Cam scrunched his eyebrows at her. “Why do you say that?”
“Isn’t it obvious? You have this caregiver personality to you. It just screams oldest child.”
He chuckled. “Who’s the psychiatrist here? You or me?”
“Well, technically you, I suppose, but like Elsie says…you bartend for long enough, you end up being able to read people.”
“Jolene, darling,” he said, his eyes hooded. “I’ll let you read me any time you want to.”
Her heart raced and she wondered how a man like Cam could make her completely speechless in the blink of an eye.
“Meg has a few kids and Jules is in med. school to become a pediatrician,” he said, bringing Jolene back from her thoughts. “They’re still in South Carolina.
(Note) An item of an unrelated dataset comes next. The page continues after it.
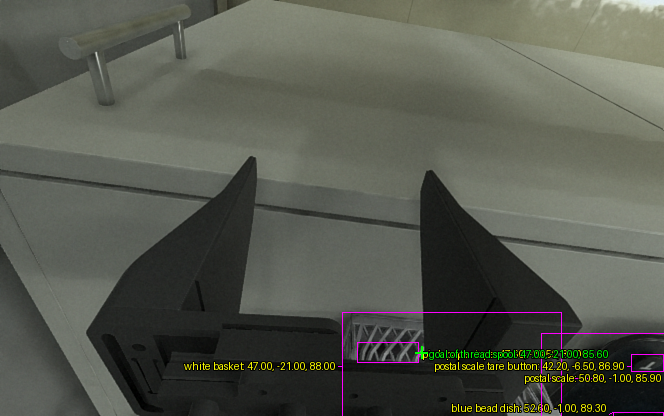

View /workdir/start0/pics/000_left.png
They never really left.”
“So why did you leave if your family is still there?”
“Well, I went out to California for med. school. UCLA.”
“Why did you want to go so far away? It sounds like you’re pretty close with your family, so I imagine going across the country must have been difficult on you. And them.”
“Aren’t you just full of questions today? In the few months that I’ve known you, I don’t think I’ve ever heard you ask so many questions.”
“Just answer me and stop trying to analyze everything I do.”
“I needed to get away for a little while. My mama passed away from leukemia a year before I graduated college.”
“I’m sorry, Cam,” Jolene offered, her voice soft.
“She was diagnosed during my junior year. I thought about withdrawing so that I could spend time with her, but she wouldn’t hear of it. She passed away that summer.”
“How about your father?”
“My dad was killed by a drunk driver just a few weeks after my eighth birthday. My mama took it hard and had trouble coping with the loss. She turned to drugs and alcohol. We lost the house and had to move from apartment to apartment in some really shady areas.”
“I didn’t mean to pry. You don’t have to tell…”
“My dad was the love of her life…her soul mate,” he interrupted. “I had to take care of both Marley and myself. Marley’s my twin sister. My other half. I should have done more, but I was only eight.” He glanced thoughtfully over the ocean all those feet below.